Путники остановились в шумном бараке, а Глинку, как назло, после первых же ванн стали мучить невыносимые головные боли. По счастью, железистые ванны не произвели благотворного действия и на остальных пациентов Лазаря Петровича, и потому было решено немедленно переехать с железистых на кислые воды. Оставалось лишь дождаться дорожной оказии – пехотной полуроты с пушкой, без которых, осторожности ради, не пускались в путь.

Оказия могла притти каждый день, но могла и задержаться. А боли в голове, усиливавшиеся после каждой ванны, измучили Михаила Глинку до того, что он вовсе вышел из повиновения Лазарю Петровичу.

Глинка уходил из барака и просиживал долгие часы на вершине Железной горы. Заросли дикого винограда, цепляясь за кустарник, поднимались сюда и, достигнув вершины, терялись в густом лесу. Иногда, почти задевая крылом неподвижно сидящего человека, медленно проплывал орел.

Когда внизу, у палаток, зажигались вечерние костры, Глинка возвращался. Дождавшись беглого пациента, Лазарь Петрович только разводил руками и возлагал последние надежды на действие кислых вод.

Оказия наконец, явилась. Дорожный караван благополучно выбрался с Железной горы и, миновав степи, без приключений вступил на безлесные пригорки Кисловодска. Считанные домишки весело переглядывались среди буйных трав, способных укрыть всадника.

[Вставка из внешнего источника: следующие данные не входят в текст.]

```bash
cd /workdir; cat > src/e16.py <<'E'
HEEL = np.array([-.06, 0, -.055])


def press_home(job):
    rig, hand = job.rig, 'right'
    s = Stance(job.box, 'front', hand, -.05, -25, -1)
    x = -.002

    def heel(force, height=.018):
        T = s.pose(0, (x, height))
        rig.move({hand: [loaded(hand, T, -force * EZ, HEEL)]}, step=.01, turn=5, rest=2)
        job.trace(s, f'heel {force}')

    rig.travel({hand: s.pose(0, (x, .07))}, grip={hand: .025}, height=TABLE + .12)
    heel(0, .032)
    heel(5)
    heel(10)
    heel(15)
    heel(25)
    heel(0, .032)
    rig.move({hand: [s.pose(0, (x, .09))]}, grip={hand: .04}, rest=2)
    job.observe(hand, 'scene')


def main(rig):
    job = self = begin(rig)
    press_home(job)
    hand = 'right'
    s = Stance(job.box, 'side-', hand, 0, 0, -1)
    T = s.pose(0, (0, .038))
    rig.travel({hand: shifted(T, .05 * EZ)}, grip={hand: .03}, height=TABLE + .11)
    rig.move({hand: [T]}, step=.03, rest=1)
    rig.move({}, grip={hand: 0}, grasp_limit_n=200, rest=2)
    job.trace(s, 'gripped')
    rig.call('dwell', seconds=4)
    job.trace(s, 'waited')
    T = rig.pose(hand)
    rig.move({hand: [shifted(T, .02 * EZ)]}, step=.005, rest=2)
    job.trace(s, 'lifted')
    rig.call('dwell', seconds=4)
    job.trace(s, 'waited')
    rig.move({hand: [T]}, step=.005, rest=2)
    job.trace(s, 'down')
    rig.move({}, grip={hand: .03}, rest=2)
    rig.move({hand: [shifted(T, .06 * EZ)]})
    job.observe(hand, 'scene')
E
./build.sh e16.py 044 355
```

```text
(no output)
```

На этих пряных травах был крепко настоен прозрачный воздух. В дальних лесах послушная календарю осень уже обрывала пожелтевшую листву, но Кисловодск сохранял свежесть и зелень, будто ни зной, ни осень не были властны здесь, у истока животворящих вод.

Как будто все благоприятствовало лечению. Но стоило Глинке погрузиться в колючий нарзан, как он едва выбрался оттуда. Ванны при восьми градусах оказались другой крайностью, в которую вверг его Лазарь Петрович. Повторные опыты только прибавили бессонницу к прежним недомоганиям.